Design Population-based cohort.
Setting Routinely collected antenatal healthcare data between January 2003 and September 2017 at University Hospital Southampton, England.
Participants Health records of women with their first two consecutive singleton live-birth pregnancies were analysed (n=15 940).
Primary outcome measure Risk of LGA, recurrent LGA and new LGA births in the second pregnancy.

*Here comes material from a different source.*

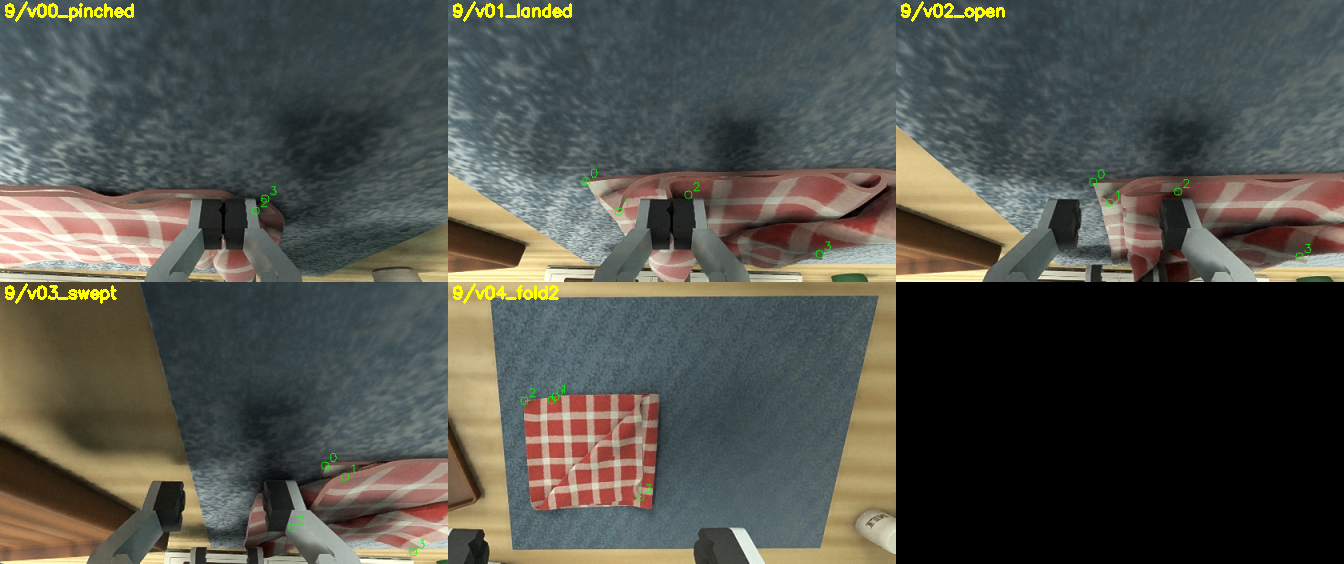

Results Of the 15 940 women, 16.0% lost and 47.7% gained weight (≥1 kg/m2) between pregnancies. A lower proportion of babies born to women who lost ≥1 kg/m2 (12.4%) and remained weight stable between −1 and 1 kg/m2 (11.9%) between pregnancies were LGA compared with 13.5% and 15.9% in women who gained 1–3 and ≥3 kg/m2, respectively. The highest proportion was in obese women who gained ≥3 kg/m2 (21.2%). Overweight women had a reduced risk of recurrent LGA in the second pregnancy if they lost ≥1 kg/m2 (adjusted relative risk (aRR) 0.69, 95% CI 0.48 to 0.97) whereas overweight women who gained ≥3 kg/m2 were at increased risk of new LGA after having a non-LGA birth in their first pregnancy (aRR 1.35, 95% CI 1.05 to 1.75). Normal-weight women who gained weight were also at increased risk of new LGA in the second pregnancy (aRR 1.26, 95% CI 1.06 to 1.50 with gain of 1–3 kg/m2 and aRR 1.34, 95% CI 1.09 to 1.65 with gain of ≥3 kg/m2).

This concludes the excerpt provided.